I. Хоть острый серп судьбины

Моих не косит дней,

Но нет уж половины;

во мне души моей.

II. Нельзя смягчить судьбину,

ты сколько слез не лей

Миленой половину

Займи души моей.

[15] Ради экономии места отказываюсь от сравнительного анализа самых характерных в этом отношении образцов: «Осени во вр. ос. Очак.» и «Е. Он.» VII, 29–30. Читатель без труда может проделать его и сам.

[16] Собственно не он, а «Муза», его поэтический двойник. В рукописном варианте еще категоричнее: венцом бессмертия чело мое венчай, говорит он Музе.

[17] Чтобы не повторяться, отсылаю к моей статье: «3авет Пушкина» (Современные Записки, 1926, т. XXIX), где дан подробный анализ «Памятника» с этой точкн зрения. Ср. также обстоятельную, хотя перегруженную аргументацией, не всегда идущей к делу, статью ак. Сакулина, «Памятник нерукотворный», в сборнике «Пушкин», под ред. Пиксанова, I, M. 1924. Выводы ак. Сакулина, статья которого мне в свое время не была доступна, совпадают в общем с моими.

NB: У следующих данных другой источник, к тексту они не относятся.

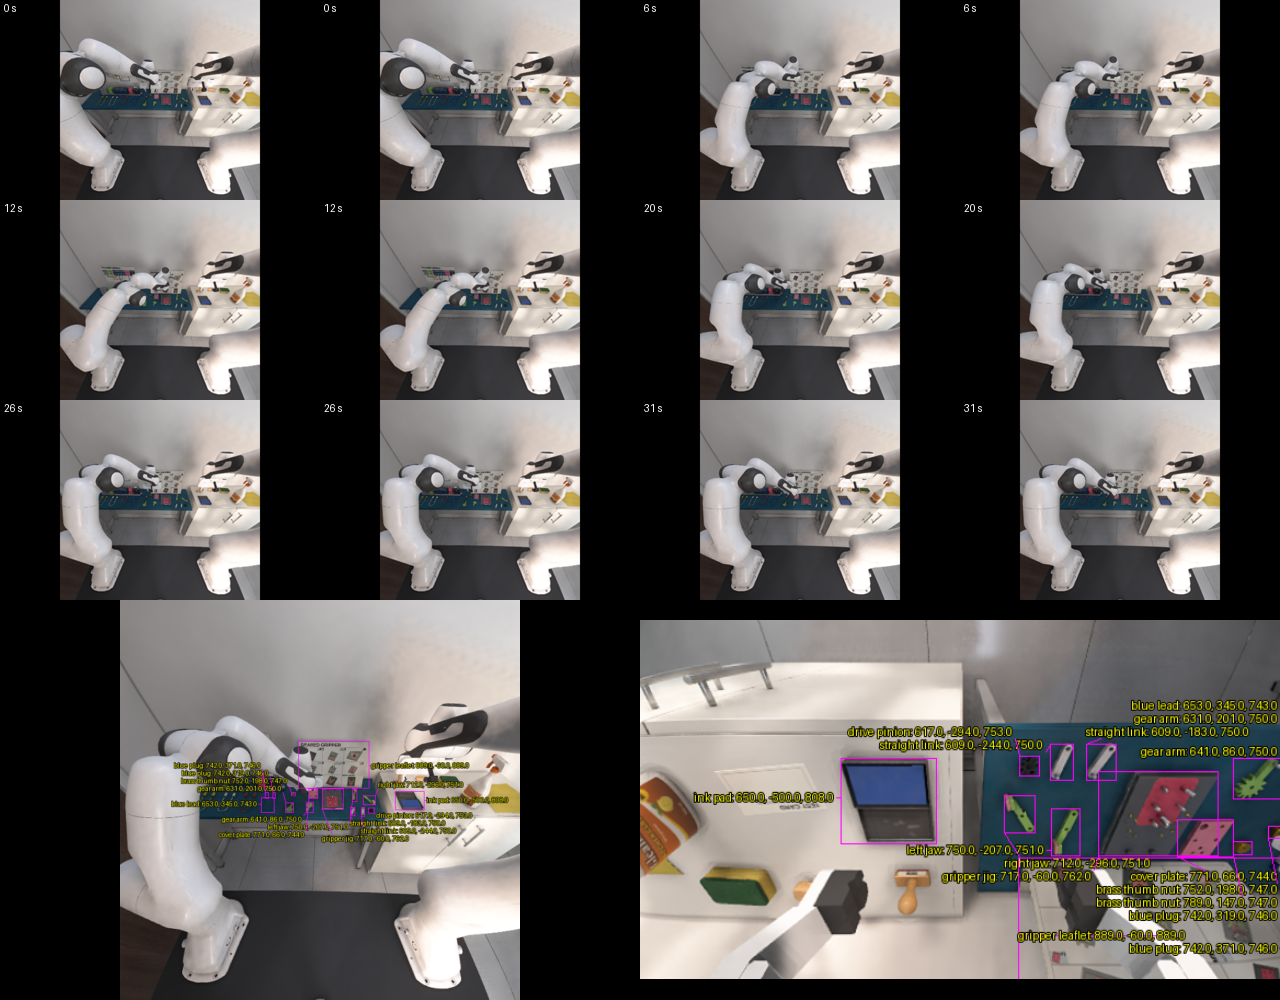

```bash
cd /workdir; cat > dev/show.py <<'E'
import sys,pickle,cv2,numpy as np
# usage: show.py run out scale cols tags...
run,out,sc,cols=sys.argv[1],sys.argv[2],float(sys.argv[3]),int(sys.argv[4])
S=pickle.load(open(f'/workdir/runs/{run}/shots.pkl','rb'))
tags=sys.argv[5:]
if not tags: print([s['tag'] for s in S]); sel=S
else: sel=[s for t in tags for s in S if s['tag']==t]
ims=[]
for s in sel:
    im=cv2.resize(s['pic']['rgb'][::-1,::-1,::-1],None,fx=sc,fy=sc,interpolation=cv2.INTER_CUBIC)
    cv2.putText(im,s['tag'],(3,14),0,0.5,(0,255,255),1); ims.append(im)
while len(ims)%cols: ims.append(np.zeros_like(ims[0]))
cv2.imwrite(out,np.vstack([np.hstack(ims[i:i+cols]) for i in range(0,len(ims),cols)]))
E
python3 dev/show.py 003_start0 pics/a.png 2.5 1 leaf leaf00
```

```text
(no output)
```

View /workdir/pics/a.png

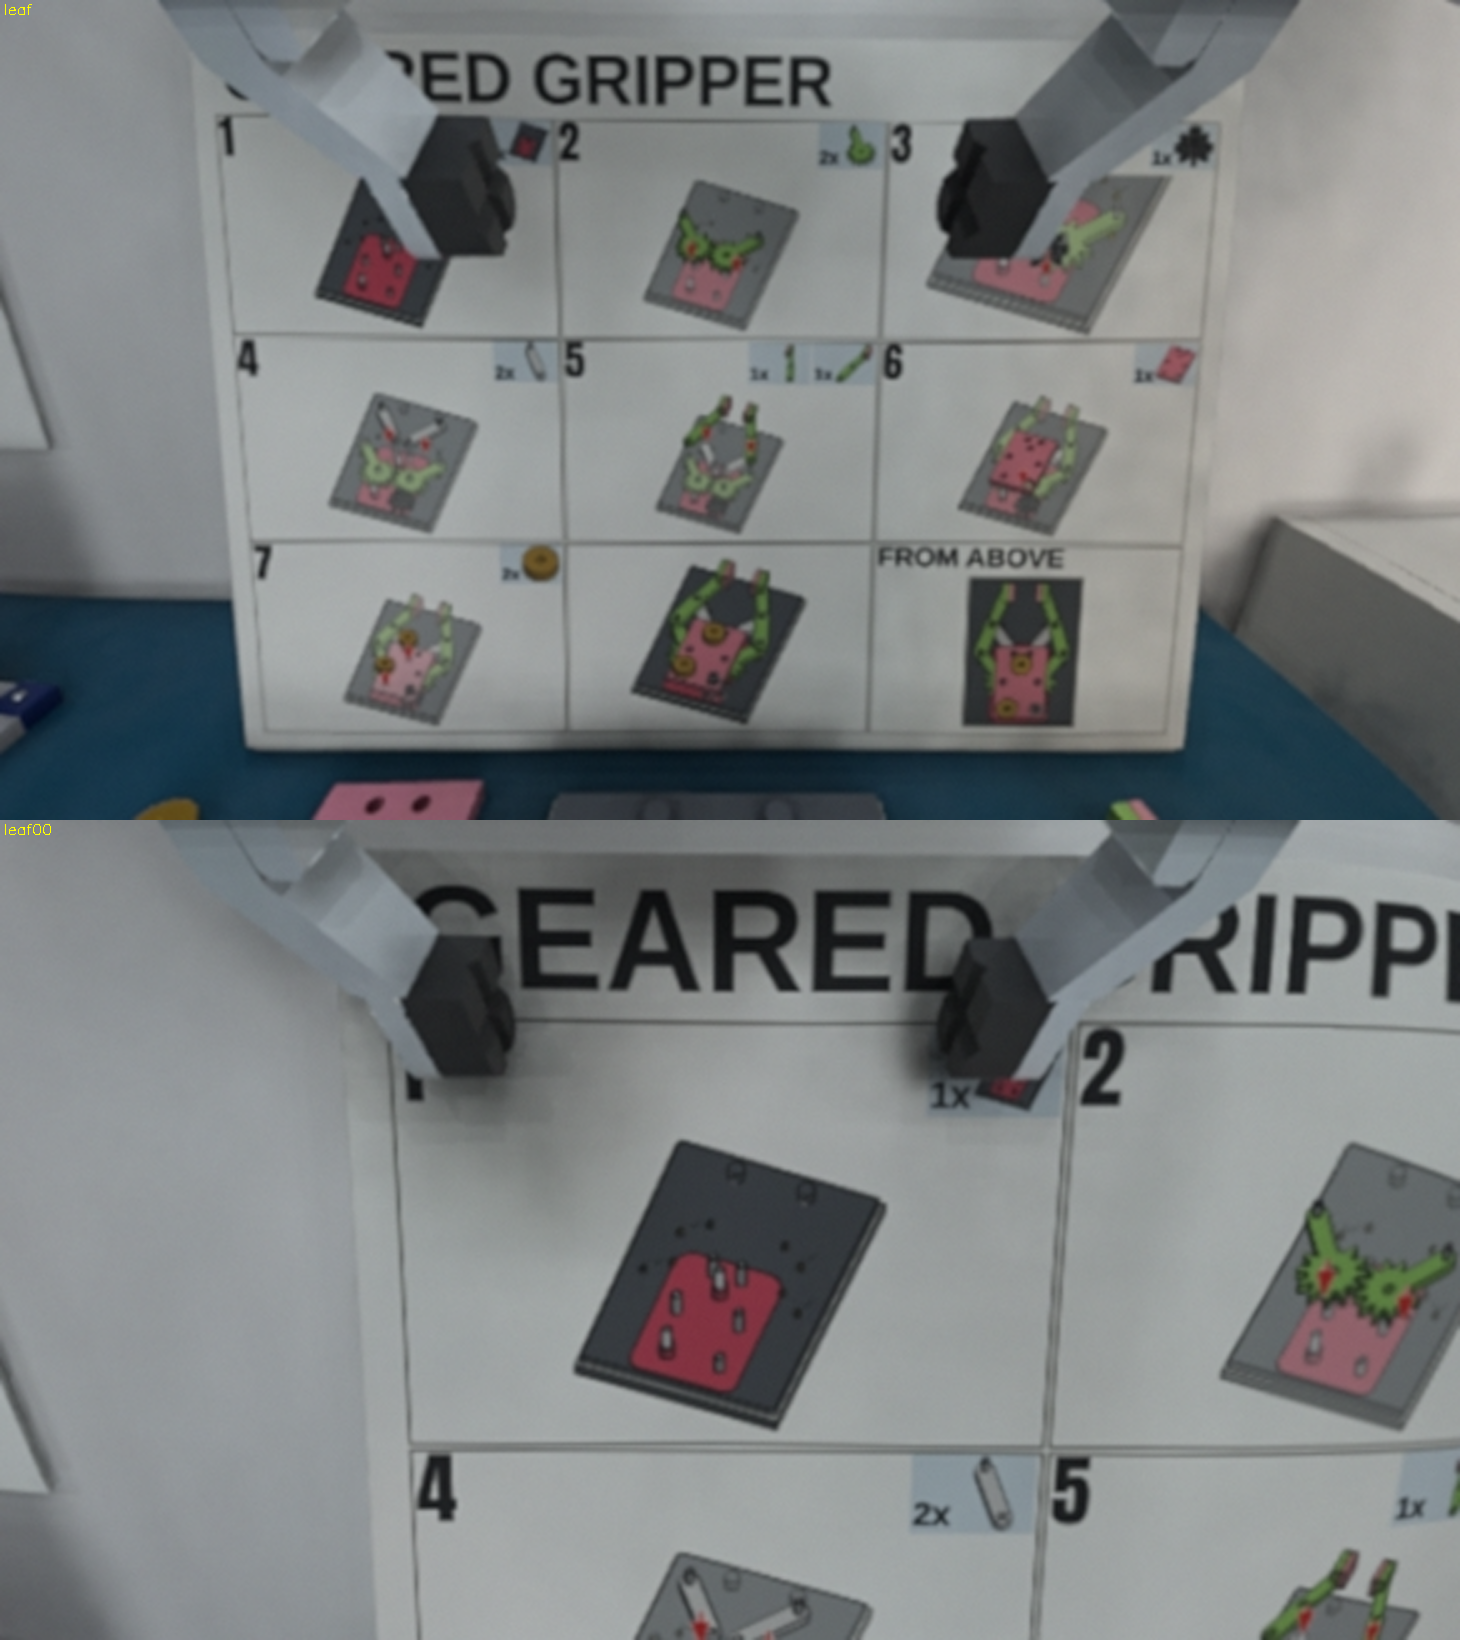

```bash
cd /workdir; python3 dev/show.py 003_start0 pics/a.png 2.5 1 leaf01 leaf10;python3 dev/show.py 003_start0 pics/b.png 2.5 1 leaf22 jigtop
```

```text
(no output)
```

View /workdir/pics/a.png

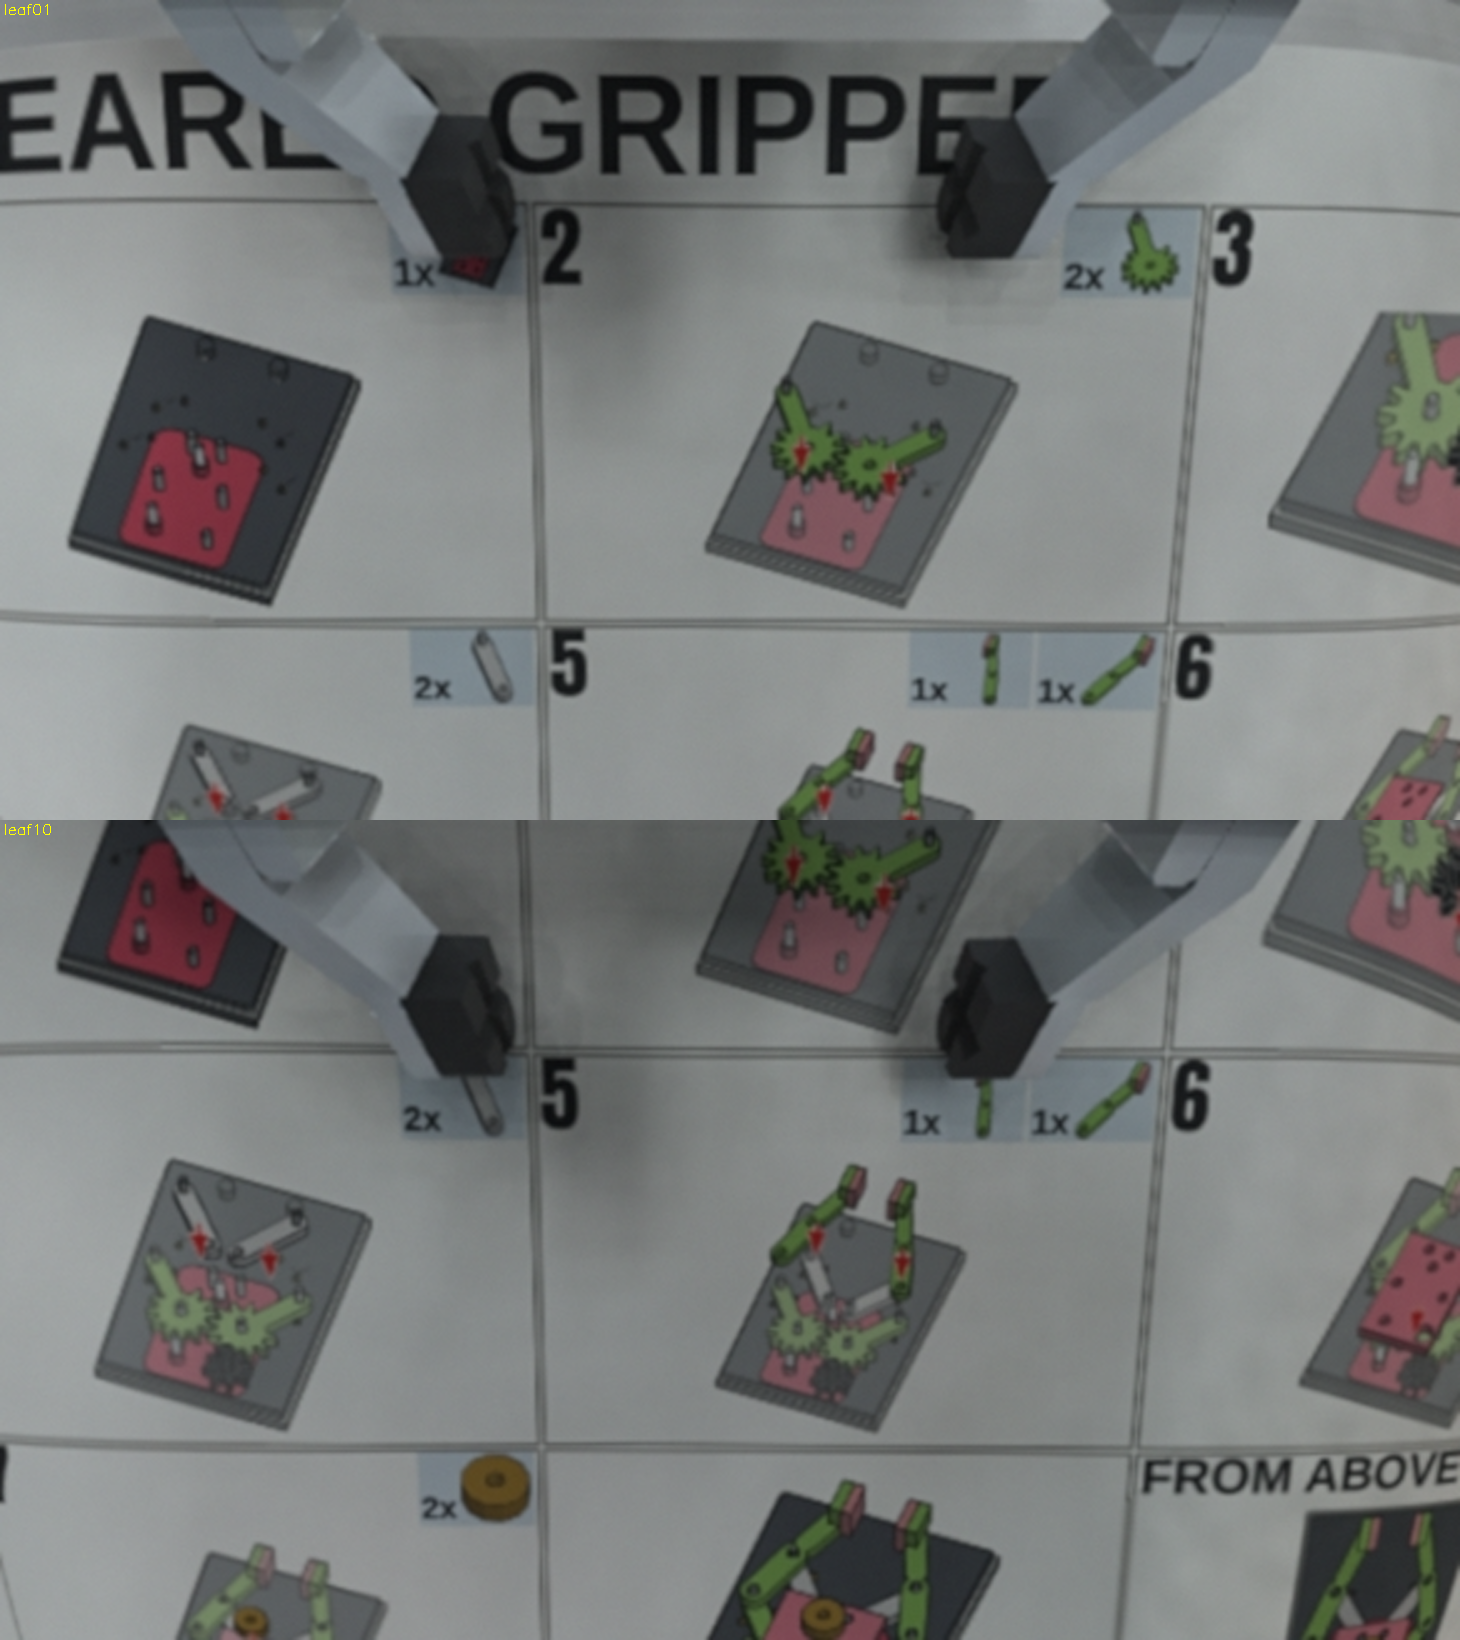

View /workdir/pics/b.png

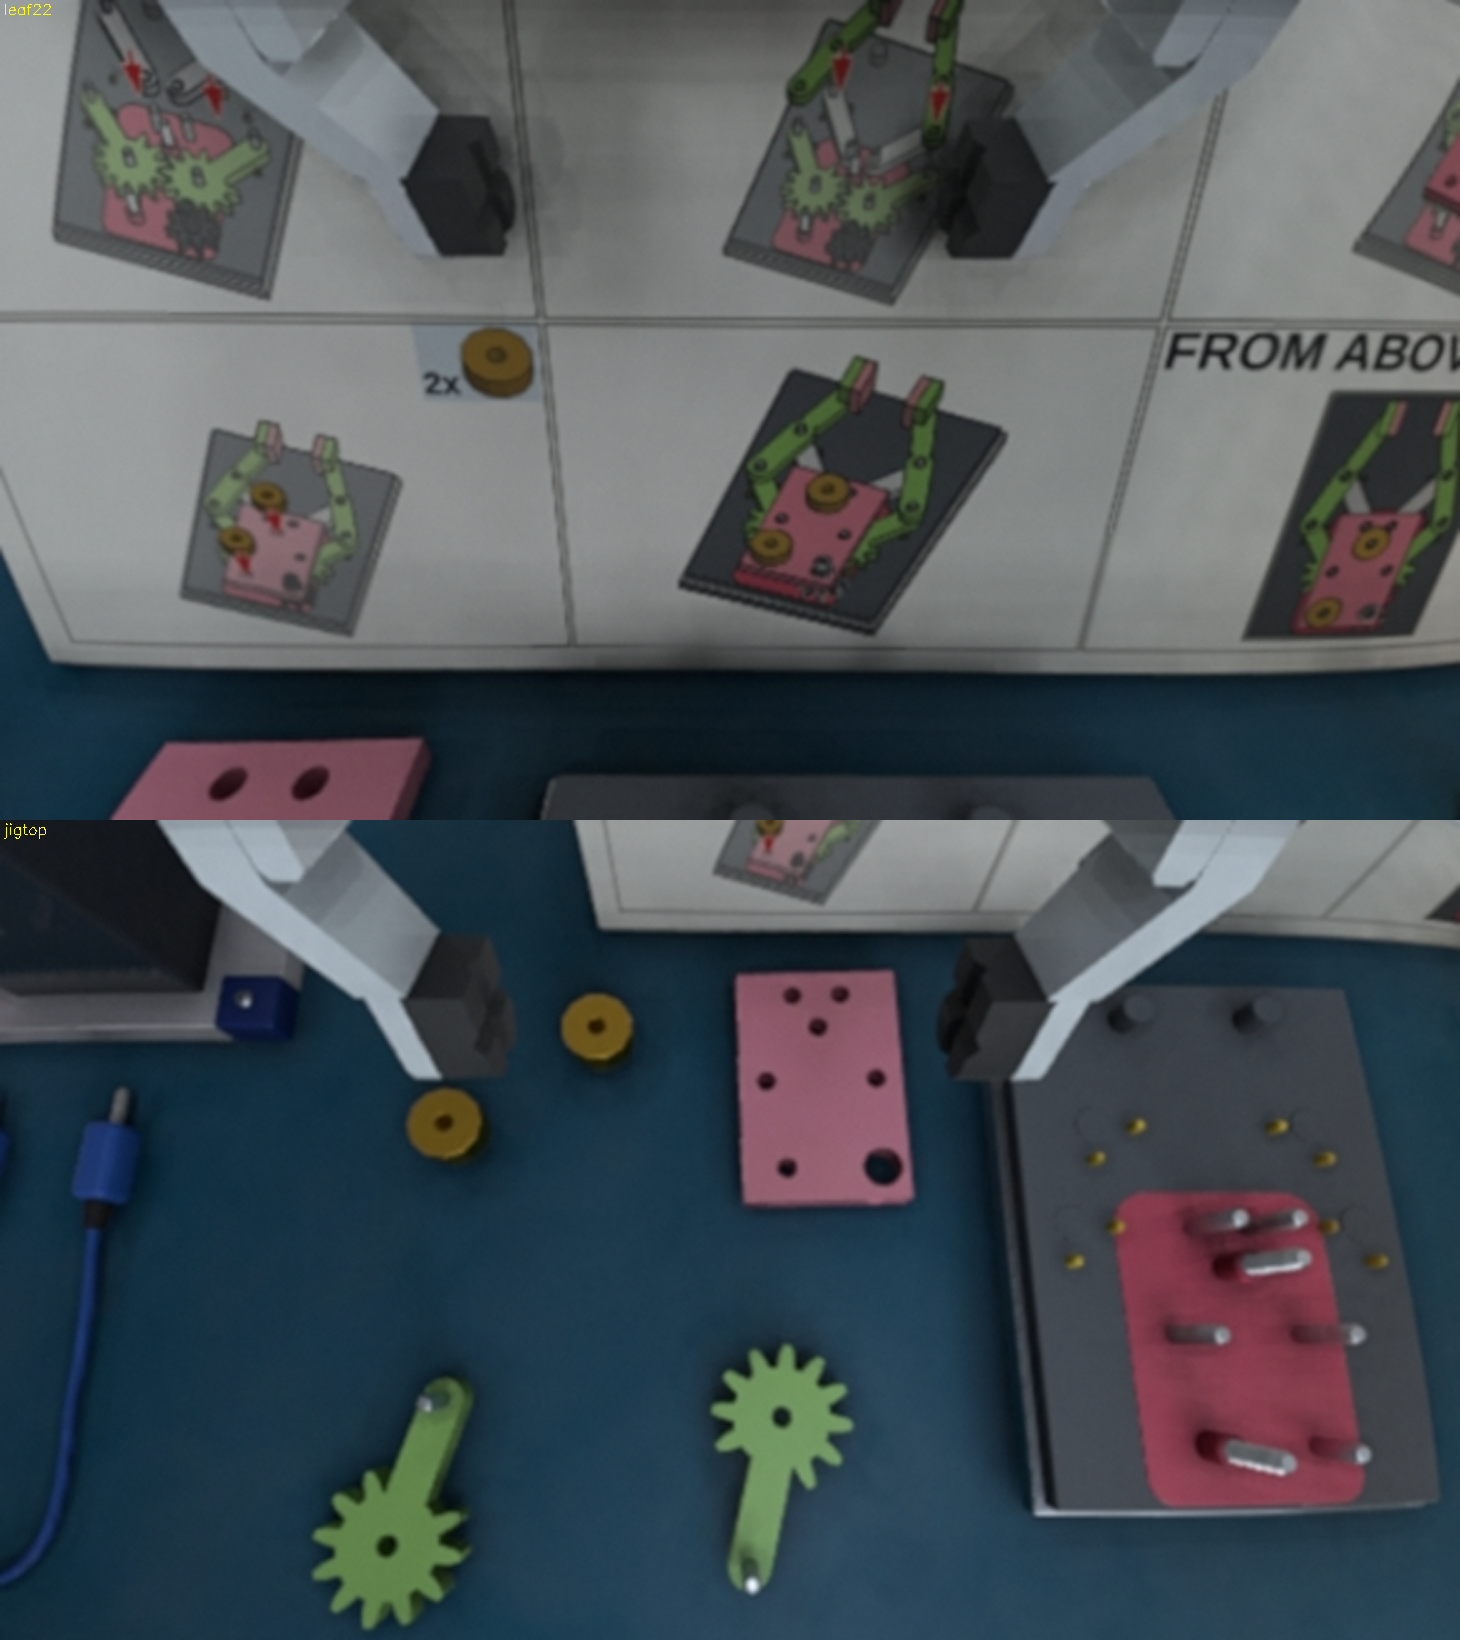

[18] Приведу еще один пример этого внесения новых оттенков смысла: ...слава возрастет моя, не увядая, доколь Славянов род вселенна будет чтить, говорит Державин. Слух пройдет обо мне от белых вод до черных... всяк будет помнить то в народах неиссчетных... В «Лебеде», развивающем ту же тему, этому соответствуют стихи: со временем о мне узнают Славяне, Гунны, Скифы, Чудь... К ним поэт дает объяснение: «древние обитатели России, из которых составилось государство». Он, очевидно, хотел сказать: русский народ, перечисляя его этнические элементы, в чистом виде уже исчезнувшие. Ср. у П-на: слух обо мне пройдет по всей Руси великой в назовет меня всяк сущий в ней язык: и гордый внук славян, и финн и ныне дикой тунгус и друг степей, калмык. Пушкин стоит на великодержавной, а не узконациональной точке зрения. Надо, впрочем, сказать, что пушкинская точка зрения не была чужда и Державину. См. в «Изображении Фелицы» слова о «диких людях отдаленных», привлеченных Екатериной в ее комиссию, которых онa желает «не в рабстве, а в подданстве числить». Т. о. Пушкин и здесь «поправляет» Державина с его же собственной помощью.